Dense block + transition

Dense block grows channels by concatenation; transition layers (1×1 conv + pool) reset channels between blocks.

Pros: maximum feature reuse, fewer parameters than ResNet for similar accuracy. Cons: memory grows linearly with depth within a block — handled by transitions.

Conv block

A small conv block (BN → ReLU → 3×3 conv) is the unit; a DenseBlock will reuse it repeatedly.

from d2l import jax as d2l
from flax import linen as nn
from jax import numpy as jnp
import jax
class ConvBlock(nn.Module):
    num_channels: int
    training: bool = True

    @nn.compact
    def __call__(self, X):
        Y = nn.relu(nn.BatchNorm(not self.training)(X))
        Y = nn.Conv(self.num_channels, kernel_size=(3, 3), padding=(1, 1))(Y)
        Y = jnp.concatenate((X, Y), axis=-1)
        return Y

Now stack the conv blocks. After each block, concatenate its new features onto the running input, so later blocks see everything computed so far.

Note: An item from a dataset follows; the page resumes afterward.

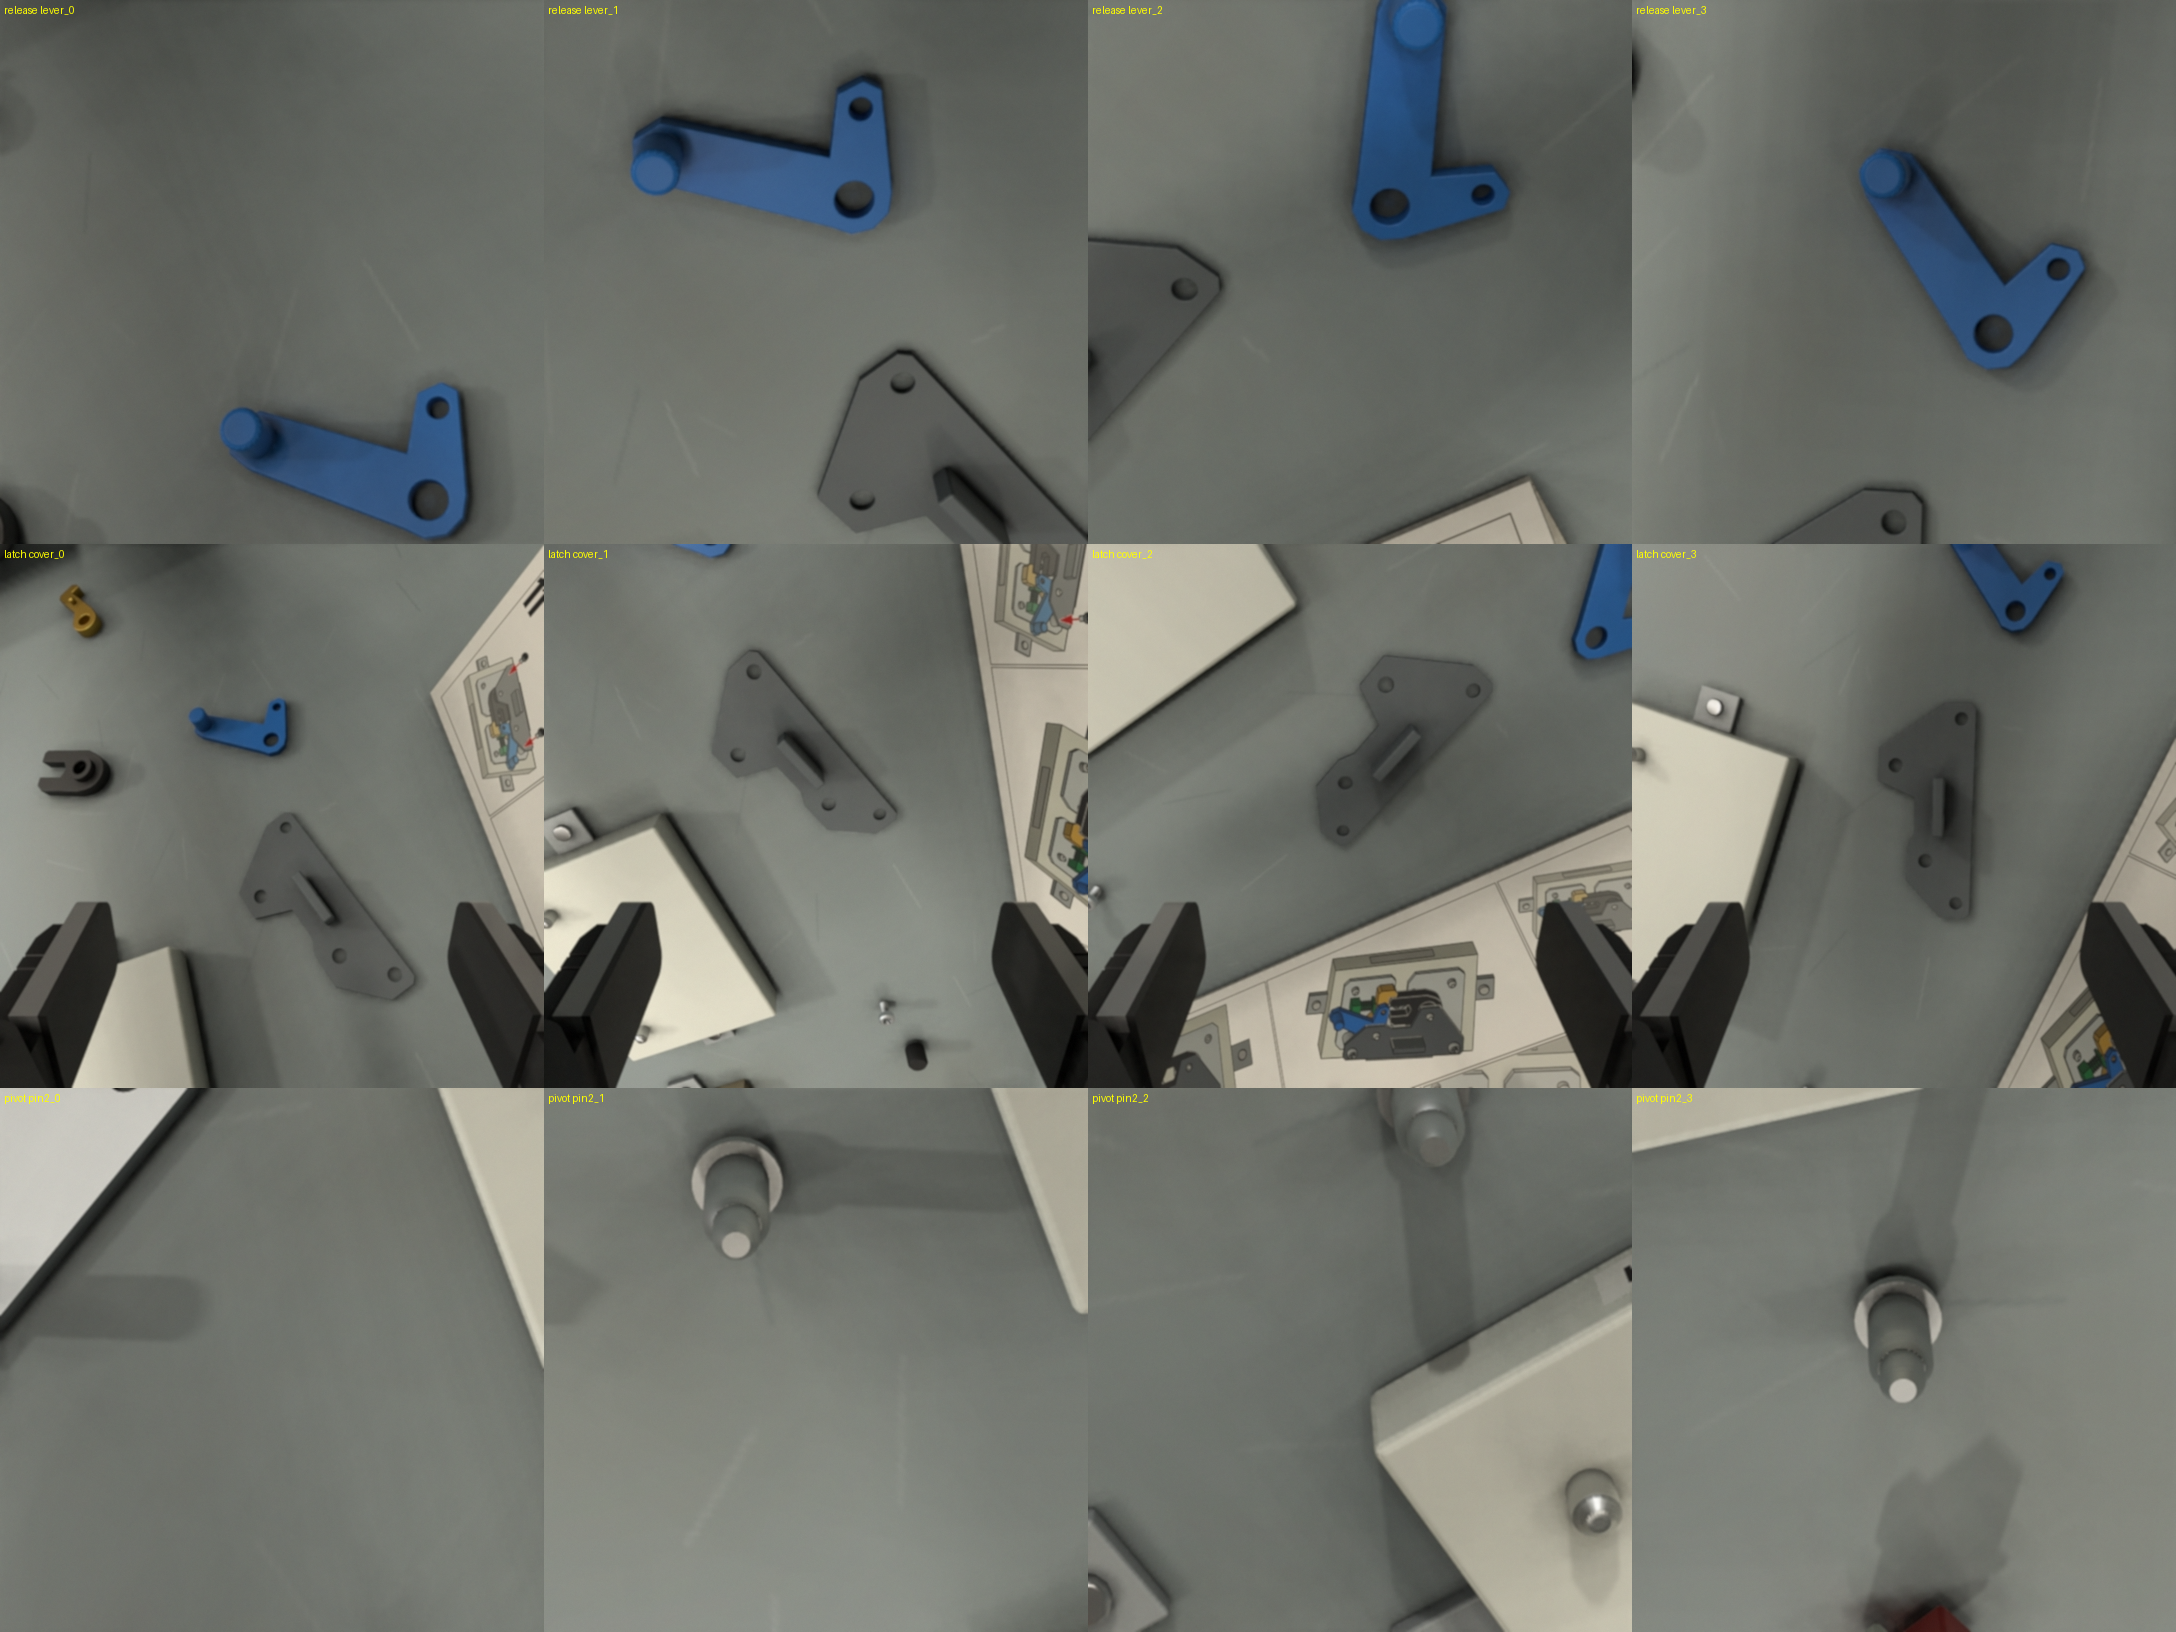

class DenseBlock(nn.Module):
    num_convs: int
    num_channels: int
    training: bool = True

    def setup(self):
        layer = []
        for i in range(self.num_convs):
            layer.append(ConvBlock(self.num_channels, self.training))
        self.net = nn.Sequential(layer)

    def __call__(self, X):
        return self.net(X)

Channel growth

A DenseBlock(num_convs=2, num_channels=10) on a 3-channel input grows channels by num_convs * num_channels per block:

blk = DenseBlock(2, 10)
X = jnp.zeros((4, 8, 8, 3))
Y = blk.init_with_output(d2l.get_key(), X)[0]
Y.shape
(4, 8, 8, 23)

Transition layer

Stops the channel explosion between dense blocks: 1×1 conv halves channels, 2×2 avg-pool halves spatial dims:

class TransitionBlock(nn.Module):
    num_channels: int
    training: bool = True

    @nn.compact
    def __call__(self, X):
        X = nn.BatchNorm(not self.training)(X)
        X = nn.relu(X)
        X = nn.Conv(self.num_channels, kernel_size=(1, 1))(X)
        X = nn.avg_pool(X, window_shape=(2, 2), strides=(2, 2))
        return X
blk = TransitionBlock(10)
blk.init_with_output(d2l.get_key(), Y)[0].shape
(4, 4, 4, 10)

The DenseNet model

A standard “stem → dense block → transition → dense block → transition → … → global avg-pool → linear” pipeline:

class DenseNet(d2l.Classifier):
    num_channels: int = 64
    growth_rate: int = 32
    arch: tuple = (4, 4, 4, 4)
    lr: float = 0.1
    num_classes: int = 10
    training: bool = True

    def setup(self):
        self.net = self.create_net()

    def b1(self):
        return nn.Sequential([
            nn.Conv(64, kernel_size=(7, 7), strides=(2, 2), padding='same'),
            nn.BatchNorm(not self.training),
            nn.relu,
            lambda x: nn.max_pool(x, window_shape=(3, 3),
                                  strides=(2, 2), padding='same')
        ])
def create_net(self):
    net = self.b1()
    for i, num_convs in enumerate(self.arch):
        net.layers.extend([DenseBlock(num_convs, self.growth_rate,
                                      training=self.training)])
        # The number of output channels in the previous dense block
        num_channels = self.num_channels + (num_convs * self.growth_rate)
        # A transition layer that halves the number of channels is added
        # between the dense blocks
        if i != len(self.arch) - 1:
            num_channels //= 2
            net.layers.extend([TransitionBlock(num_channels,
                                               training=self.training)])
    net.layers.extend([
        nn.BatchNorm(not self.training),
        nn.relu,
        lambda x: nn.avg_pool(x, window_shape=x.shape[1:3],
                              strides=x.shape[1:3], padding='valid'),
        lambda x: x.reshape((x.shape[0], -1)),
        nn.Dense(self.num_classes)
    ])
    return net

Training

model = DenseNet(lr=0.01)
trainer = d2l.Trainer(max_epochs=10, num_gpus=1)
data = d2l.FashionMNIST(batch_size=128, resize=(96, 96))
trainer.fit(model, data)

DenseNet hits competitive ImageNet accuracy with far fewer parameters than equivalent ResNets — the concatenation reuse genuinely helps.

Recap

  • ResNet adds skip connections; DenseNet concatenates them.
  • Inside a dense block, layer \ell sees all of layers 0, …, \ell-1 — maximum feature reuse.
  • Transition layers between dense blocks rein in the channel-count explosion via 1×1 conv + pool.
  • Same parameter count → typically better accuracy than ResNet; same accuracy → fewer parameters.